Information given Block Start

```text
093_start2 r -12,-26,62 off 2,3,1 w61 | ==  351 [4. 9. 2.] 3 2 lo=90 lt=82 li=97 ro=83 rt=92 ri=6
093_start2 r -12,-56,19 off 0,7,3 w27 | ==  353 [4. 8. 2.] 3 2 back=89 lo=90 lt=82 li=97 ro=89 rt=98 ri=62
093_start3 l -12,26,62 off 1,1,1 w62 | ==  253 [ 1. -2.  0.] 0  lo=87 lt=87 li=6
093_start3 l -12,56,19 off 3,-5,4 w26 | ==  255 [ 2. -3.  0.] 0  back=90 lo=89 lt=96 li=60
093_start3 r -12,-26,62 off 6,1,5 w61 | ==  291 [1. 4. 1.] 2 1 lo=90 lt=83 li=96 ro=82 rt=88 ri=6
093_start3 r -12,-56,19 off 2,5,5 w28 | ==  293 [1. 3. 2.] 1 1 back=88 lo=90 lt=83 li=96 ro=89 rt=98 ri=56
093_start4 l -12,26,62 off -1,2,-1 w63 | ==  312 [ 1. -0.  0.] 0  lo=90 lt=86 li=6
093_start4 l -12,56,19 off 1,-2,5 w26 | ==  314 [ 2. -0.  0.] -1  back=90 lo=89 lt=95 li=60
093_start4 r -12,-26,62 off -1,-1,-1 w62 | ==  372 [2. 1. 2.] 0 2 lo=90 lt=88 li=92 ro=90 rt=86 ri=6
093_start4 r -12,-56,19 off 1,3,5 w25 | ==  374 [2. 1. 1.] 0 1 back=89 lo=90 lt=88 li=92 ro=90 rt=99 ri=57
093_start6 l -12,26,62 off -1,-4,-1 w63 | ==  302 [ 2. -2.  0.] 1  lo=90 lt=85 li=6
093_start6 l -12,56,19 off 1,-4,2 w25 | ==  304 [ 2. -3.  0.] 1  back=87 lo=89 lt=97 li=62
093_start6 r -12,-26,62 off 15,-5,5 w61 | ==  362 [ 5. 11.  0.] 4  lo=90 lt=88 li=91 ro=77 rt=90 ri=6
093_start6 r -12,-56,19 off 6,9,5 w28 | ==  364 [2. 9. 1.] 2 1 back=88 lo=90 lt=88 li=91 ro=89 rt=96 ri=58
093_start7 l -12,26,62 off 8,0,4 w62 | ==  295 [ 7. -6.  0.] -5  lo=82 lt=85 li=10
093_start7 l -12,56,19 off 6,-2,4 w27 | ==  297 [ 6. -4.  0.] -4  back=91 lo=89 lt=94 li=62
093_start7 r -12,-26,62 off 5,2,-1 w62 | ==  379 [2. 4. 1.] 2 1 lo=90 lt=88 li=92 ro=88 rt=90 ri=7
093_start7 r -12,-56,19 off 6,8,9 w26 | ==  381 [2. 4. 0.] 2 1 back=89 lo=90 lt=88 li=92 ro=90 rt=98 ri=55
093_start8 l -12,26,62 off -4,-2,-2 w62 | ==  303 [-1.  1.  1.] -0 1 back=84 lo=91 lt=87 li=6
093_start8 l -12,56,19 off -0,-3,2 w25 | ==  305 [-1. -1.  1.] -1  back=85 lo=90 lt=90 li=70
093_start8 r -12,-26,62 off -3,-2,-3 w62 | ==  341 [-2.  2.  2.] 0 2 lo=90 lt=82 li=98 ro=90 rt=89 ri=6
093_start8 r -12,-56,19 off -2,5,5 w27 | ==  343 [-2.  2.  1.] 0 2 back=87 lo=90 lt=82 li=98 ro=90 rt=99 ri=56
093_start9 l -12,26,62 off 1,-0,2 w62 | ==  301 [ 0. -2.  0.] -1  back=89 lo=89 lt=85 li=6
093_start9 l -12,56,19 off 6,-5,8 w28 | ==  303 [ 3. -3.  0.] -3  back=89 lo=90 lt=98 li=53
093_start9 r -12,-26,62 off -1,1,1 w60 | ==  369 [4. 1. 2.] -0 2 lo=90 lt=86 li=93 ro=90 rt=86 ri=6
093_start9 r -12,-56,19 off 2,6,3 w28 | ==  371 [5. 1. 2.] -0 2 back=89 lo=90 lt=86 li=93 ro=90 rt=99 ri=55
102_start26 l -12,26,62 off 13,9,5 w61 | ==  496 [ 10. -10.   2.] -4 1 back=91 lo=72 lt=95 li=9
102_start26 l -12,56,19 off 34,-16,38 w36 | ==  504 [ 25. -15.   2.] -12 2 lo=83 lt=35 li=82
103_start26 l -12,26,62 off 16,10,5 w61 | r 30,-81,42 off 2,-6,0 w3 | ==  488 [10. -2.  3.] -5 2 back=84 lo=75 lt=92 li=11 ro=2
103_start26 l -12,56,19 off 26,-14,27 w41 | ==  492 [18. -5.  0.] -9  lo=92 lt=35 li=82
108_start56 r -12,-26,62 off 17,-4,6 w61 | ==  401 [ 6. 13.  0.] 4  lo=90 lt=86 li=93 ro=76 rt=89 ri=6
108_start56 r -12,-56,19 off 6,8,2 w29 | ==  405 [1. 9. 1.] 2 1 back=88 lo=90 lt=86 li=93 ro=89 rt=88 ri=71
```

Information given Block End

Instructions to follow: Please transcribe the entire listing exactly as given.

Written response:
```text
093_start2 r -12,-26,62 off 2,3,1 w61 | ==  351 [4. 9. 2.] 3 2 lo=90 lt=82 li=97 ro=83 rt=92 ri=6
093_start2 r -12,-56,19 off 0,7,3 w27 | ==  353 [4. 8. 2.] 3 2 back=89 lo=90 lt=82 li=97 ro=89 rt=98 ri=62
093_start3 l -12,26,62 off 1,1,1 w62 | ==  253 [ 1. -2.  0.] 0  lo=87 lt=87 li=6
093_start3 l -12,56,19 off 3,-5,4 w26 | ==  255 [ 2. -3.  0.] 0  back=90 lo=89 lt=96 li=60
093_start3 r -12,-26,62 off 6,1,5 w61 | ==  291 [1. 4. 1.] 2 1 lo=90 lt=83 li=96 ro=82 rt=88 ri=6
093_start3 r -12,-56,19 off 2,5,5 w28 | ==  293 [1. 3. 2.] 1 1 back=88 lo=90 lt=83 li=96 ro=89 rt=98 ri=56
093_start4 l -12,26,62 off -1,2,-1 w63 | ==  312 [ 1. -0.  0.] 0  lo=90 lt=86 li=6
093_start4 l -12,56,19 off 1,-2,5 w26 | ==  314 [ 2. -0.  0.] -1  back=90 lo=89 lt=95 li=60
093_start4 r -12,-26,62 off -1,-1,-1 w62 | ==  372 [2. 1. 2.] 0 2 lo=90 lt=88 li=92 ro=90 rt=86 ri=6
093_start4 r -12,-56,19 off 1,3,5 w25 | ==  374 [2. 1. 1.] 0 1 back=89 lo=90 lt=88 li=92 ro=90 rt=99 ri=57
093_start6 l -12,26,62 off -1,-4,-1 w63 | ==  302 [ 2. -2.  0.] 1  lo=90 lt=85 li=6
093_start6 l -12,56,19 off 1,-4,2 w25 | ==  304 [ 2. -3.  0.] 1  back=87 lo=89 lt=97 li=62
093_start6 r -12,-26,62 off 15,-5,5 w61 | ==  362 [ 5. 11.  0.] 4  lo=90 lt=88 li=91 ro=77 rt=90 ri=6
093_start6 r -12,-56,19 off 6,9,5 w28 | ==  364 [2. 9. 1.] 2 1 back=88 lo=90 lt=88 li=91 ro=89 rt=96 ri=58
093_start7 l -12,26,62 off 8,0,4 w62 | ==  295 [ 7. -6.  0.] -5  lo=82 lt=85 li=10
093_start7 l -12,56,19 off 6,-2,4 w27 | ==  297 [ 6. -4.  0.] -4  back=91 lo=89 lt=94 li=62
093_start7 r -12,-26,62 off 5,2,-1 w62 | ==  379 [2. 4. 1.] 2 1 lo=90 lt=88 li=92 ro=88 rt=90 ri=7
093_start7 r -12,-56,19 off 6,8,9 w26 | ==  381 [2. 4. 0.] 2 1 back=89 lo=90 lt=88 li=92 ro=90 rt=98 ri=55
093_start8 l -12,26,62 off -4,-2,-2 w62 | ==  303 [-1.  1.  1.] -0 1 back=84 lo=91 lt=87 li=6
093_start8 l -12,56,19 off -0,-3,2 w25 | ==  305 [-1. -1.  1.] -1  back=85 lo=90 lt=90 li=70
093_start8 r -12,-26,62 off -3,-2,-3 w62 | ==  341 [-2.  2.  2.] 0 2 lo=90 lt=82 li=98 ro=90 rt=89 ri=6
093_start8 r -12,-56,19 off -2,5,5 w27 | ==  343 [-2.  2.  1.] 0 2 back=87 lo=90 lt=82 li=98 ro=90 rt=99 ri=56
093_start9 l -12,26,62 off 1,-0,2 w62 | ==  301 [ 0. -2.  0.] -1  back=89 lo=89 lt=85 li=6
093_start9 l -12,56,19 off 6,-5,8 w28 | ==  303 [ 3. -3.  0.] -3  back=89 lo=90 lt=98 li=53
093_start9 r -12,-26,62 off -1,1,1 w60 | ==  369 [4. 1. 2.] -0 2 lo=90 lt=86 li=93 ro=90 rt=86 ri=6
093_start9 r -12,-56,19 off 2,6,3 w28 | ==  371 [5. 1. 2.] -0 2 back=89 lo=90 lt=86 li=93 ro=90 rt=99 ri=55
102_start26 l -12,26,62 off 13,9,5 w61 | ==  496 [ 10. -10.   2.] -4 1 back=91 lo=72 lt=95 li=9
102_start26 l -12,56,19 off 34,-16,38 w36 | ==  504 [ 25. -15.   2.] -12 2 lo=83 lt=35 li=82
103_start26 l -12,26,62 off 16,10,5 w61 | r 30,-81,42 off 2,-6,0 w3 | ==  488 [10. -2.  3.] -5 2 back=84 lo=75 lt=92 li=11 ro=2
103_start26 l -12,56,19 off 26,-14,27 w41 | ==  492 [18. -5.  0.] -9  lo=92 lt=35 li=82
108_start56 r -12,-26,62 off 17,-4,6 w61 | ==  401 [ 6. 13.  0.] 4  lo=90 lt=86 li=93 ro=76 rt=89 ri=6
108_start56 r -12,-56,19 off 6,8,2 w29 | ==  405 [1. 9. 1.] 2 1 back=88 lo=90 lt=86 li=93 ro=89 rt=88 ri=71
```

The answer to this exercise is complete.